According to The Theological Dictionary of the New Testament the Greek word αἱρέσεις denotes a “doctrine” and especially a “school.” It did not have the negative connotation until shortly after Christ. The same can be said for its Hebrew equivalent:

The corresponding term in Rabbinic Judaism is מִין, which can mean both αἵρεσις and αἱρετικός. Like αἵρεσις in Josephus, מִין denoted in the first instance the trends and parties within Judaism. But soon, when certain minim separated themselves from the orthodox Rabbinic tradition, it came to be used only of trends within Judaism opposed by the Rabbis, and therefore sensu malo. The term thus stigmatised certain groups as “heretical.” (Gerhard Kittel , TDNT)

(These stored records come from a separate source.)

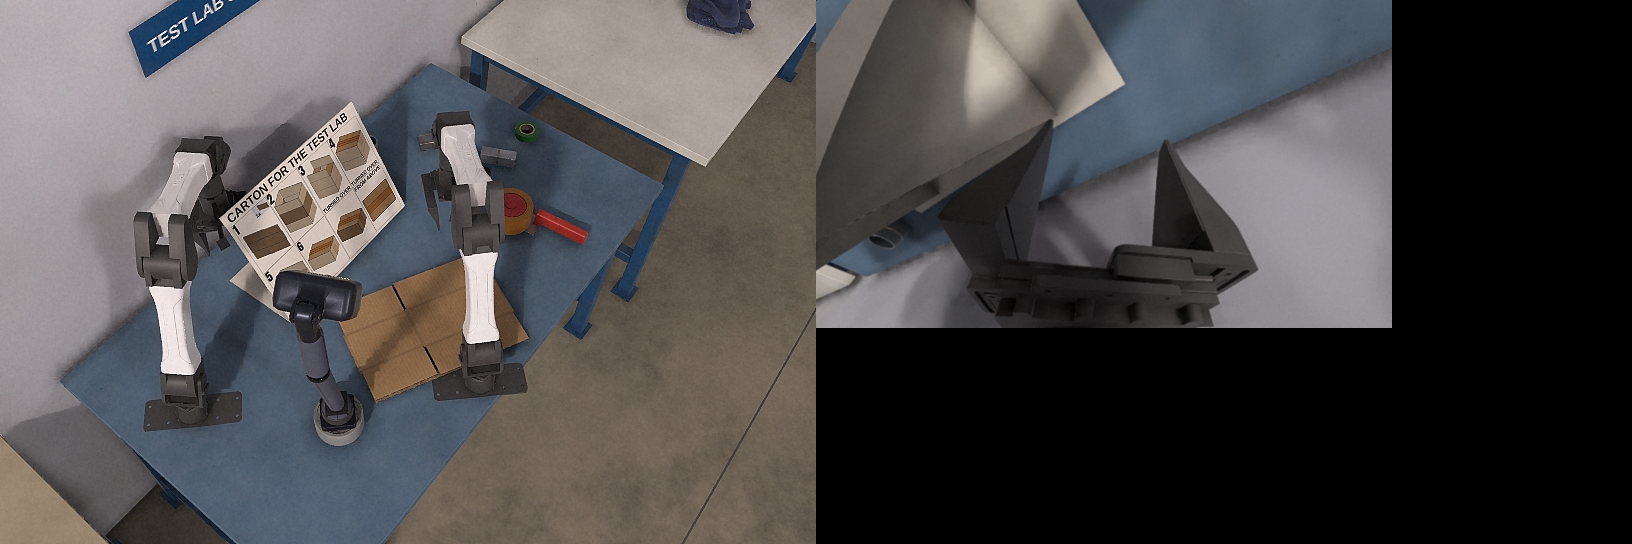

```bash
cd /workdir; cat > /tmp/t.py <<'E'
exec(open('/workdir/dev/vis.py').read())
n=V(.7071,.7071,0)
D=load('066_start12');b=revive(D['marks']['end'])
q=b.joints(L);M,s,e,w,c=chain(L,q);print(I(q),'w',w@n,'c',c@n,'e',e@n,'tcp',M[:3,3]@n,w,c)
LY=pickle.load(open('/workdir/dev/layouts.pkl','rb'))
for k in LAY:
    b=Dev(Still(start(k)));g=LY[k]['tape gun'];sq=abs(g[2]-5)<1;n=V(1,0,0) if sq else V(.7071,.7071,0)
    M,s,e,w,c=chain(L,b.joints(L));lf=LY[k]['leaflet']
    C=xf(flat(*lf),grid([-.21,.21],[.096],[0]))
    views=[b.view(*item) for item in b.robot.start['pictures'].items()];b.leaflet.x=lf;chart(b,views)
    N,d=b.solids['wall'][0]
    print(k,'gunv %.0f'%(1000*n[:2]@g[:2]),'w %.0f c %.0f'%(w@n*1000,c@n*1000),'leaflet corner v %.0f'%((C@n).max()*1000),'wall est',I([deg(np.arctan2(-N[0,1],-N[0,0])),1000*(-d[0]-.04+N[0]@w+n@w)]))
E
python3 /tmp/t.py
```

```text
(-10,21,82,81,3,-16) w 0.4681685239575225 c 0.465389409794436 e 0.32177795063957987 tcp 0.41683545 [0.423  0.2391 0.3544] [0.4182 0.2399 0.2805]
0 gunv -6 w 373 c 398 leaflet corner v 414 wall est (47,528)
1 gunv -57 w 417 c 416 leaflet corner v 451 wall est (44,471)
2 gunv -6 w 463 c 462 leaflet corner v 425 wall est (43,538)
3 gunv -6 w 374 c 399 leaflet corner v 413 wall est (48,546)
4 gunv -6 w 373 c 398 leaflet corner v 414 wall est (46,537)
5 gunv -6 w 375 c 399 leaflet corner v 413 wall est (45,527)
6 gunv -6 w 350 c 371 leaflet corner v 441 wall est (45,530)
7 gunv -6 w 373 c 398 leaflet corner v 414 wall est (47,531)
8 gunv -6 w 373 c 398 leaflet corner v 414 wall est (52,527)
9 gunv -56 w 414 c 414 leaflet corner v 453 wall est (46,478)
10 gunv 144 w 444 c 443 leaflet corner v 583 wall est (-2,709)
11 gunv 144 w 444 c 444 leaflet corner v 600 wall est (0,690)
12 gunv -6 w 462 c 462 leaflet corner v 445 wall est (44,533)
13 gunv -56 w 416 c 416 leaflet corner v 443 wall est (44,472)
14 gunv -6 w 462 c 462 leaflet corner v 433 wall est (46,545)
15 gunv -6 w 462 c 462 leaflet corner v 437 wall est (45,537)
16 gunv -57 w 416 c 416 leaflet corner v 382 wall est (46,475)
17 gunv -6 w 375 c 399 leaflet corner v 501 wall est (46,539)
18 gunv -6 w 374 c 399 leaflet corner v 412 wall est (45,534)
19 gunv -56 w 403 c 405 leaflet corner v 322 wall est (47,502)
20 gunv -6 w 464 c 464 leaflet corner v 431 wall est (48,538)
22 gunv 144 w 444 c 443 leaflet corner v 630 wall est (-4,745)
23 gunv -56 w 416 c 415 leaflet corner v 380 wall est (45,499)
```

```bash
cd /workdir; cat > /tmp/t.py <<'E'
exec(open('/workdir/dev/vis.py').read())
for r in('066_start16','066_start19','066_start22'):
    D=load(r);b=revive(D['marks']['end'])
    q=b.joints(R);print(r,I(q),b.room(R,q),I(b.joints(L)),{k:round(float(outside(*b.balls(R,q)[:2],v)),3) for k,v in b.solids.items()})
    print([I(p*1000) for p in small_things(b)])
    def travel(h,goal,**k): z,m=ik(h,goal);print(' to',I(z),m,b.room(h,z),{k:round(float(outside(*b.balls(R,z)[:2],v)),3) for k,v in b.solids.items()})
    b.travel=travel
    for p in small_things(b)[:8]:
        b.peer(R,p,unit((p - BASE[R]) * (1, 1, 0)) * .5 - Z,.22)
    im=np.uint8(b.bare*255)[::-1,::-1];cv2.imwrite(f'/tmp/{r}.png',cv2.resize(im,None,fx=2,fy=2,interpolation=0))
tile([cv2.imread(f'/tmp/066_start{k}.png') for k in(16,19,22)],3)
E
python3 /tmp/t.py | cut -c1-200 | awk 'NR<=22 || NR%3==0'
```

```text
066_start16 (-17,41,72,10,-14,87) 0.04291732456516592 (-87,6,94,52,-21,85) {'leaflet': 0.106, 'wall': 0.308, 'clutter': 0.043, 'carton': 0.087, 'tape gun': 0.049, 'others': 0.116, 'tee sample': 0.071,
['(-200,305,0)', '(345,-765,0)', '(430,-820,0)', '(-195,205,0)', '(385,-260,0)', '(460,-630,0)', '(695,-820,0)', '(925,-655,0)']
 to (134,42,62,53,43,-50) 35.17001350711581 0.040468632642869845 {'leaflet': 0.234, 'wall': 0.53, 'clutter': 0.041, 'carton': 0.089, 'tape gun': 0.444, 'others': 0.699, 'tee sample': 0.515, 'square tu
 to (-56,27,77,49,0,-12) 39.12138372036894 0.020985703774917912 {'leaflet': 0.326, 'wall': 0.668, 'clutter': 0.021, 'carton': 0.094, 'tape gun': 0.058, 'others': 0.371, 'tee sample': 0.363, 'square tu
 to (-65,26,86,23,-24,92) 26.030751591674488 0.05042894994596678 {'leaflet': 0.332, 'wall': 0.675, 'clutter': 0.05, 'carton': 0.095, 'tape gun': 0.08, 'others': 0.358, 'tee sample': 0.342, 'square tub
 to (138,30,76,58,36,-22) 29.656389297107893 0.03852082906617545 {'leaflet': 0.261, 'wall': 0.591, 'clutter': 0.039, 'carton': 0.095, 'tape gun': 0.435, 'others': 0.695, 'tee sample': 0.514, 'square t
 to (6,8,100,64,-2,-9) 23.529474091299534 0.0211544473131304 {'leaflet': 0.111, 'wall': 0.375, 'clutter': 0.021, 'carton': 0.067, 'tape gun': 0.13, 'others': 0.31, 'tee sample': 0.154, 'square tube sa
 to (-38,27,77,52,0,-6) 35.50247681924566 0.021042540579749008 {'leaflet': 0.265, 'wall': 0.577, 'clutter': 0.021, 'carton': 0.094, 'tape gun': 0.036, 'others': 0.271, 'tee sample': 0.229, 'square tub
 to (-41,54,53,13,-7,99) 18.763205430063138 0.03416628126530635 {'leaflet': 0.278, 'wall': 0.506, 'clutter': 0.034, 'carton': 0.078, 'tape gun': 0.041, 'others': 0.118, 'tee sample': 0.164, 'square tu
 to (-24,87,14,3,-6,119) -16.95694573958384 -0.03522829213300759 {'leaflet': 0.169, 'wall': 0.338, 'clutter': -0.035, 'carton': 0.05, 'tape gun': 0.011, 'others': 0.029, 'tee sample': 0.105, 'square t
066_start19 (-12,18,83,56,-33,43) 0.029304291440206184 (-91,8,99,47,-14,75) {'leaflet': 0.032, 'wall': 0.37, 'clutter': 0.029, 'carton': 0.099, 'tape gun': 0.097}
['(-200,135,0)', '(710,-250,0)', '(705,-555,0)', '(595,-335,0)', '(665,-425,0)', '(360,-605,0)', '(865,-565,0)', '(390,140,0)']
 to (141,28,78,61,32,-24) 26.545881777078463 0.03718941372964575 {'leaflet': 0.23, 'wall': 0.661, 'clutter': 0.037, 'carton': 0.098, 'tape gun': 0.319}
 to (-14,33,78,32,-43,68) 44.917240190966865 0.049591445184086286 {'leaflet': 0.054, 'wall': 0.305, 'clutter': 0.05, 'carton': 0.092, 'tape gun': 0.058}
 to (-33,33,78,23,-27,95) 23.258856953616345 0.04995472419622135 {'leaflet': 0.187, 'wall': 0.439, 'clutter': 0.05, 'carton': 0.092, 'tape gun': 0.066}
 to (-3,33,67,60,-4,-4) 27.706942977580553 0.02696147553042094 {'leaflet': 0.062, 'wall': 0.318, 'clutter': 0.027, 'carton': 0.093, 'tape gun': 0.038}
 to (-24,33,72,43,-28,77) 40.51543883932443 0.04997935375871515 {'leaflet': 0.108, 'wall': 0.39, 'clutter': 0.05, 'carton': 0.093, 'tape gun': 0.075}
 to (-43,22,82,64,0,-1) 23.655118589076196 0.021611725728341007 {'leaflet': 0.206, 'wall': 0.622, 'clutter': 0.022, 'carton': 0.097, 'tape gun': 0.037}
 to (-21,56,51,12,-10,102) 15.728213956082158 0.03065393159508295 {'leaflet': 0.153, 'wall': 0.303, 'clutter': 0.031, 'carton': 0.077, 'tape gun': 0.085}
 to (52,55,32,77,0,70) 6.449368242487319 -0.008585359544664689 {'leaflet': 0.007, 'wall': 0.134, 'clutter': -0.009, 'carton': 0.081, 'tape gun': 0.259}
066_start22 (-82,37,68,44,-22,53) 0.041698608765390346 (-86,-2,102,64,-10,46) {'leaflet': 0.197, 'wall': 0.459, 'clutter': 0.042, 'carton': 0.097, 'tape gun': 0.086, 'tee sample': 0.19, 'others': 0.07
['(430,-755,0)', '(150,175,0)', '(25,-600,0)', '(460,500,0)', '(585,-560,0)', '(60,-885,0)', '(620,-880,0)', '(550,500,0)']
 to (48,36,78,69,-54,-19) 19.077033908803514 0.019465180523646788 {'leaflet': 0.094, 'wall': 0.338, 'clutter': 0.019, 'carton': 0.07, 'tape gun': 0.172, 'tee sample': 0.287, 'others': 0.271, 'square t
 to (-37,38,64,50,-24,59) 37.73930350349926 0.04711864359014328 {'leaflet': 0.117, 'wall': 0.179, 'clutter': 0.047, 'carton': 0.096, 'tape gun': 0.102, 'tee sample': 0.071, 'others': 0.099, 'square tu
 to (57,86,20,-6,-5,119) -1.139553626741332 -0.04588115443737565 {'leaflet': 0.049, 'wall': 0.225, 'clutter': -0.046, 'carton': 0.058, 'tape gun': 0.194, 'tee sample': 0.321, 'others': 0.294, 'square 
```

Therefore when we look at the verse, it is like saying there must be divisions among you into different schools of thought (not necessarily negative) so that those who are approved, or the true church, might stand out from among the rest. I think the idea is therefore that God has intended that the church be tested with all sorts of criticisms and deviations of teaching, forming into various splits, so that his church would be refined like gold in a furnace. For example, if there were not constant attacks on the divinity of Christ in the early church history and like wise attacks on his true humanity, then the church would have not separated herself from the world. As a result the church more clearly understood and taught her own faith. She learned through the struggle more precisely that Christ was both God and Man in one person, pre-existent eternal God and born of a woman – fully man.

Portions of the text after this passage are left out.